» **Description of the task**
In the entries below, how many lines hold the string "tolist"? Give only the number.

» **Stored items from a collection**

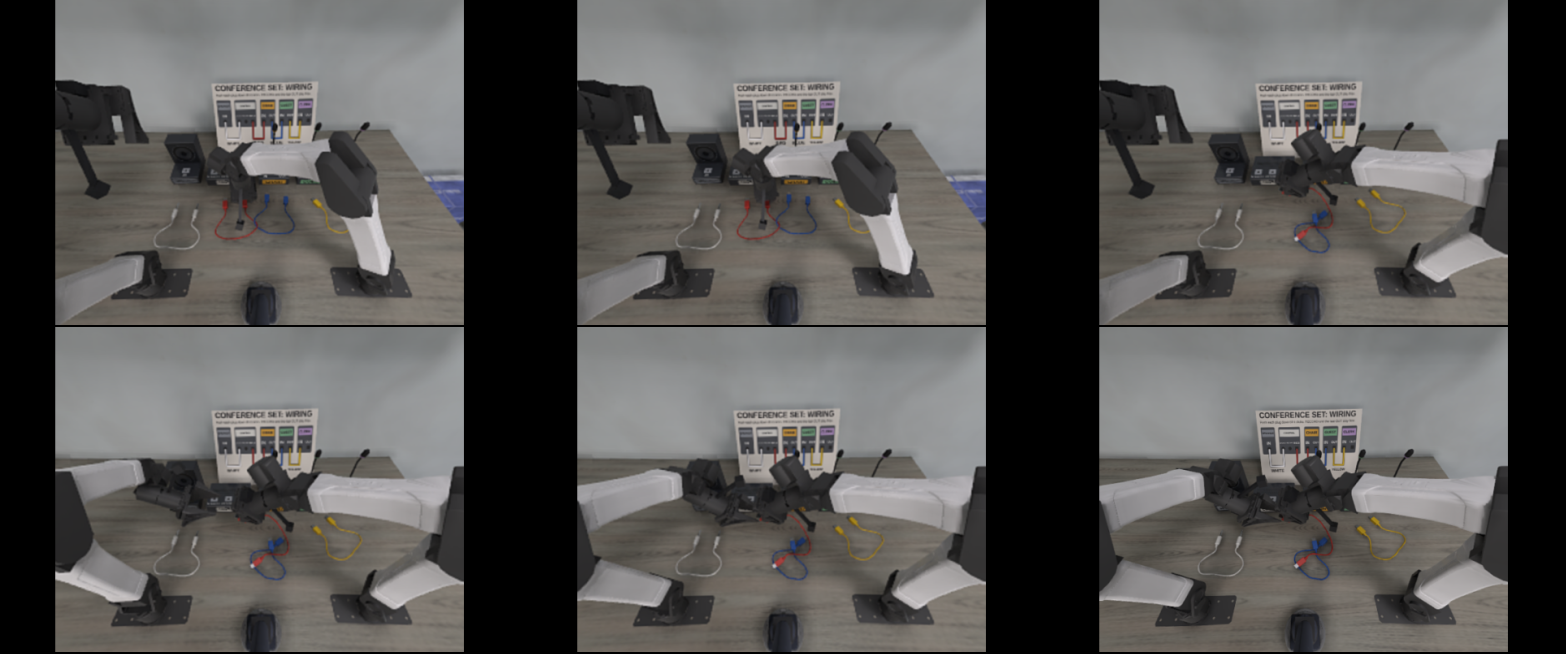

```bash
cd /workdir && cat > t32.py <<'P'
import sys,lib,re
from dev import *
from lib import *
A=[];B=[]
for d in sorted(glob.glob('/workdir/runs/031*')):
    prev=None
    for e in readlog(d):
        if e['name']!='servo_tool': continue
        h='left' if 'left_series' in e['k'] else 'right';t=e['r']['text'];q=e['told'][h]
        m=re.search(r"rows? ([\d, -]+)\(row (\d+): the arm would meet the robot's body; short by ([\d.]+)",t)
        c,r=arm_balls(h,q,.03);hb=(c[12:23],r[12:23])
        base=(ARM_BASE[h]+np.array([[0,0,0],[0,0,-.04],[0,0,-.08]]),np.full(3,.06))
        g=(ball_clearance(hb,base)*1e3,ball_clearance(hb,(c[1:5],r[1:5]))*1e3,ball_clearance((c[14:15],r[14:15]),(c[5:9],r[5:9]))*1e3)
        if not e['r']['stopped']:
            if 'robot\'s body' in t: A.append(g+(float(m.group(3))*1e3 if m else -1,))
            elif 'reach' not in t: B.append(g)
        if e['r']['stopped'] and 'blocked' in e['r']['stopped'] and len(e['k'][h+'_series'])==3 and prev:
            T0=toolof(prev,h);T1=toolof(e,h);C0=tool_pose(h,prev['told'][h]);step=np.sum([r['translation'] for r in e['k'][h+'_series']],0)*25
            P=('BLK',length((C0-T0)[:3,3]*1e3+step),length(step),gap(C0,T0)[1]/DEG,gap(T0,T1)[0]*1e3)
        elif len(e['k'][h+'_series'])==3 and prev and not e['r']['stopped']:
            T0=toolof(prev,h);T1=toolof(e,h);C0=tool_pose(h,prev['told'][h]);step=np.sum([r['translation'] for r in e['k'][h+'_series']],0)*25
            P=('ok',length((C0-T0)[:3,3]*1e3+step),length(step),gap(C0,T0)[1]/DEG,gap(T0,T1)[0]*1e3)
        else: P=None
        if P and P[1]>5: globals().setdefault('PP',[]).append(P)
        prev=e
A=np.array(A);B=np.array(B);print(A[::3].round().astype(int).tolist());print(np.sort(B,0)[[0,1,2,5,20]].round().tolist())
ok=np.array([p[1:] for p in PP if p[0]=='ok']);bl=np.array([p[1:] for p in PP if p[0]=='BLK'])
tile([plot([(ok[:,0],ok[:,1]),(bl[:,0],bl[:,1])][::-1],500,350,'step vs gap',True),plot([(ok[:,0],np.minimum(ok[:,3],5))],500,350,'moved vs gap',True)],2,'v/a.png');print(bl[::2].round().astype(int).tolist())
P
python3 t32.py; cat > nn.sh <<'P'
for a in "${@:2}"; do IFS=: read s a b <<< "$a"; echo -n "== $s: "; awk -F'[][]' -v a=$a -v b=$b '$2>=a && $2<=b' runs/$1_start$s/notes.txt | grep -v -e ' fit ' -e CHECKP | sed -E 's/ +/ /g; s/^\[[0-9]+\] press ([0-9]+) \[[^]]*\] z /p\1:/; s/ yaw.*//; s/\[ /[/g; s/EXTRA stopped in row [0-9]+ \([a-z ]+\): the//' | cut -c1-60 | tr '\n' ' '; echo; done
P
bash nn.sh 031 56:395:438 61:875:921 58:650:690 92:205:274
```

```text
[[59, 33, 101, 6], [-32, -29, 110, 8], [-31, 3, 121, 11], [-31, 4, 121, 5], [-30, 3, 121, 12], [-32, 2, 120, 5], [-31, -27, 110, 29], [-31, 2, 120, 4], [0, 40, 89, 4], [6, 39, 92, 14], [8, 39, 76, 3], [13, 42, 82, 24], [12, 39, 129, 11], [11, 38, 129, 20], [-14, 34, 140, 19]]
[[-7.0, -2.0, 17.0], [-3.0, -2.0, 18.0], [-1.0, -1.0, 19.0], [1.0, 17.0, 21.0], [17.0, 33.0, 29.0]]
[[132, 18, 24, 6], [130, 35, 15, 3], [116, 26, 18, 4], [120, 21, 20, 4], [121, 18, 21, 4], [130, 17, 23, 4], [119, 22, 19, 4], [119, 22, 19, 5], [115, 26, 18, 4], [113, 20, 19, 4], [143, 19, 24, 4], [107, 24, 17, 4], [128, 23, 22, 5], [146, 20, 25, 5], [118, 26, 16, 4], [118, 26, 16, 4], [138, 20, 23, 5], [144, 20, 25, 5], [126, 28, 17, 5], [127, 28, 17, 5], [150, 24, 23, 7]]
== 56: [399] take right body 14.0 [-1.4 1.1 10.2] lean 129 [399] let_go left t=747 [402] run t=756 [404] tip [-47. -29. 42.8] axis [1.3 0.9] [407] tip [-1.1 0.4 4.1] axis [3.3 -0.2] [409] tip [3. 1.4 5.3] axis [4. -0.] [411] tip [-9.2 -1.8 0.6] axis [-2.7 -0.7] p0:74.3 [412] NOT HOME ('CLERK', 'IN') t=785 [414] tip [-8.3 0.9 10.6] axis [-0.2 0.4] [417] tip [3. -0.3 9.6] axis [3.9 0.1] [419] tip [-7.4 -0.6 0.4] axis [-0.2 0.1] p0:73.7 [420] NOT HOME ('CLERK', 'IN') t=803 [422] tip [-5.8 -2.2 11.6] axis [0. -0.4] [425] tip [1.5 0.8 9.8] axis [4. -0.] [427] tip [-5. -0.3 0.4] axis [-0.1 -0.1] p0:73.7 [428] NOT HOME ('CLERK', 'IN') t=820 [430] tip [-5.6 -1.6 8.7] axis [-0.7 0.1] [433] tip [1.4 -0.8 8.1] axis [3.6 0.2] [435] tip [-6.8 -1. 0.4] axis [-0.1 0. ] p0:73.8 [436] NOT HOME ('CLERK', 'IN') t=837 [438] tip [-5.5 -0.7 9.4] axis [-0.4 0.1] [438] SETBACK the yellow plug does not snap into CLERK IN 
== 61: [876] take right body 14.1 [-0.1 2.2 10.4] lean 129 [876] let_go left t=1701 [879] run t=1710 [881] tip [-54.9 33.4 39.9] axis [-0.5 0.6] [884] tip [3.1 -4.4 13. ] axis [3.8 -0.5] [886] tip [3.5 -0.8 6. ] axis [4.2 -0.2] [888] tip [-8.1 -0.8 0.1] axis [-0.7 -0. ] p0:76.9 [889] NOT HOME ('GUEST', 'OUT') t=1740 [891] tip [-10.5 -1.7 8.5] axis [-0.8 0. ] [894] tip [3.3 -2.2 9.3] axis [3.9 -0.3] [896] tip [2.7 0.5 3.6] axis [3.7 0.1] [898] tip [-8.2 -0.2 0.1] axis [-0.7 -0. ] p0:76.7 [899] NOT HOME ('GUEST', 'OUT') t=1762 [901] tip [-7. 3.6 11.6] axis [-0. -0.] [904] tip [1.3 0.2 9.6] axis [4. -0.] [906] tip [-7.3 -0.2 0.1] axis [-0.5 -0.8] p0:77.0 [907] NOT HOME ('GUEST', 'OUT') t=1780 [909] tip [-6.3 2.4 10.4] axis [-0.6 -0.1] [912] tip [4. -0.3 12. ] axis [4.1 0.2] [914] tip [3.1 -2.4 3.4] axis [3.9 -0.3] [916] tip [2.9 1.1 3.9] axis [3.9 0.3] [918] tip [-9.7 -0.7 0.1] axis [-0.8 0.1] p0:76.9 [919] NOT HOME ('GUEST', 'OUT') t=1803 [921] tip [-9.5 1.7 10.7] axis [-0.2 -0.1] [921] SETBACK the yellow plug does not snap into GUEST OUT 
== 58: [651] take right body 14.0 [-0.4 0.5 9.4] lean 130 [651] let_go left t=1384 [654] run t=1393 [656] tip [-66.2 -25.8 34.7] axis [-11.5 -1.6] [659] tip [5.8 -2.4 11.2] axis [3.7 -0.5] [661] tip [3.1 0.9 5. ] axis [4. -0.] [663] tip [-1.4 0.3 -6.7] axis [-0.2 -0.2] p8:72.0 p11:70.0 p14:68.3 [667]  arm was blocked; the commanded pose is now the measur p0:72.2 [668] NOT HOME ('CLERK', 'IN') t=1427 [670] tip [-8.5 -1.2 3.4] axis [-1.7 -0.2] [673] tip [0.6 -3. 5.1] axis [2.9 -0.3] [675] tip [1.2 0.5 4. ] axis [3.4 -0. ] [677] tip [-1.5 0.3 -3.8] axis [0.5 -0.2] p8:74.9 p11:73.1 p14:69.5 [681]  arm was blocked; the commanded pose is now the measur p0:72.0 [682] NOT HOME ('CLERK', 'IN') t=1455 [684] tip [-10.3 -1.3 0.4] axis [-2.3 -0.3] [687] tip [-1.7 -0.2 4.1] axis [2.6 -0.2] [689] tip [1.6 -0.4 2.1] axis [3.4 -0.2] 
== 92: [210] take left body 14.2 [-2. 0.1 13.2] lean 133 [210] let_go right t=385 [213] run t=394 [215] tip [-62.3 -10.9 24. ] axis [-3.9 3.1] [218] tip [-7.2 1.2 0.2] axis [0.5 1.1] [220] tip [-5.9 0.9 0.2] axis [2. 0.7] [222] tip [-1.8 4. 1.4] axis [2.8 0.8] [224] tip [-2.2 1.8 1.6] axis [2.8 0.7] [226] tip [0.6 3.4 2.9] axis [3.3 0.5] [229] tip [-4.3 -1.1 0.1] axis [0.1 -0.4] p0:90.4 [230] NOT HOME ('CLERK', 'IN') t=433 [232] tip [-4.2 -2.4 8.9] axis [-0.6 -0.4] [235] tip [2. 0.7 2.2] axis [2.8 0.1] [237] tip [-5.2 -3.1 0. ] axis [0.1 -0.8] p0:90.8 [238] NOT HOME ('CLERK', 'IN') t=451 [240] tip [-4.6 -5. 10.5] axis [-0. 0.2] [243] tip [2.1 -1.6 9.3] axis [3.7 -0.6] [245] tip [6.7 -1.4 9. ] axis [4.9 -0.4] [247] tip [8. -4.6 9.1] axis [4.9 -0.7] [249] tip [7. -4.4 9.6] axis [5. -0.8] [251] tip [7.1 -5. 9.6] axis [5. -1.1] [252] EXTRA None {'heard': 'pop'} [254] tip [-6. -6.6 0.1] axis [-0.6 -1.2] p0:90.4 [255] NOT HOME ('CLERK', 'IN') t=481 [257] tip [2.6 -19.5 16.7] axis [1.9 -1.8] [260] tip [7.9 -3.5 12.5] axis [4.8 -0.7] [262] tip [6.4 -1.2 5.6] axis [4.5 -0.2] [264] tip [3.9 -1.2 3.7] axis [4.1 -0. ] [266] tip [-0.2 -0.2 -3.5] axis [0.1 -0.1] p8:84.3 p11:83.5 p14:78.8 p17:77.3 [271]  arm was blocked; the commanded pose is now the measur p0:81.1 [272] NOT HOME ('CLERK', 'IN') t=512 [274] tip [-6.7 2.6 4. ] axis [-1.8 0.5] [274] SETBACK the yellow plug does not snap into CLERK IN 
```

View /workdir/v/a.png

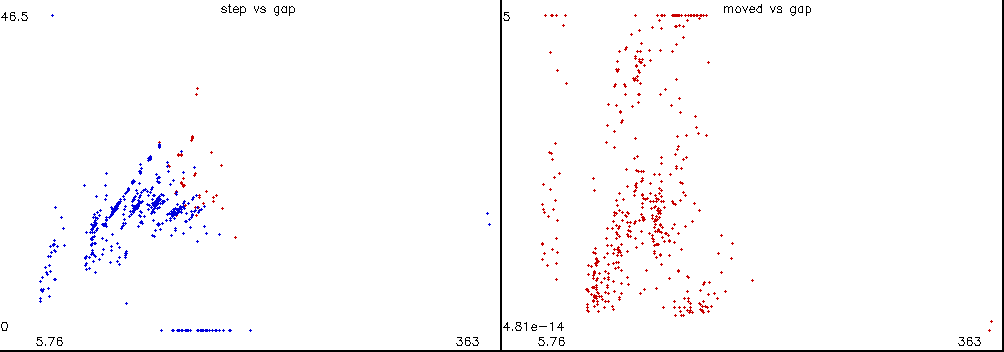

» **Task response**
2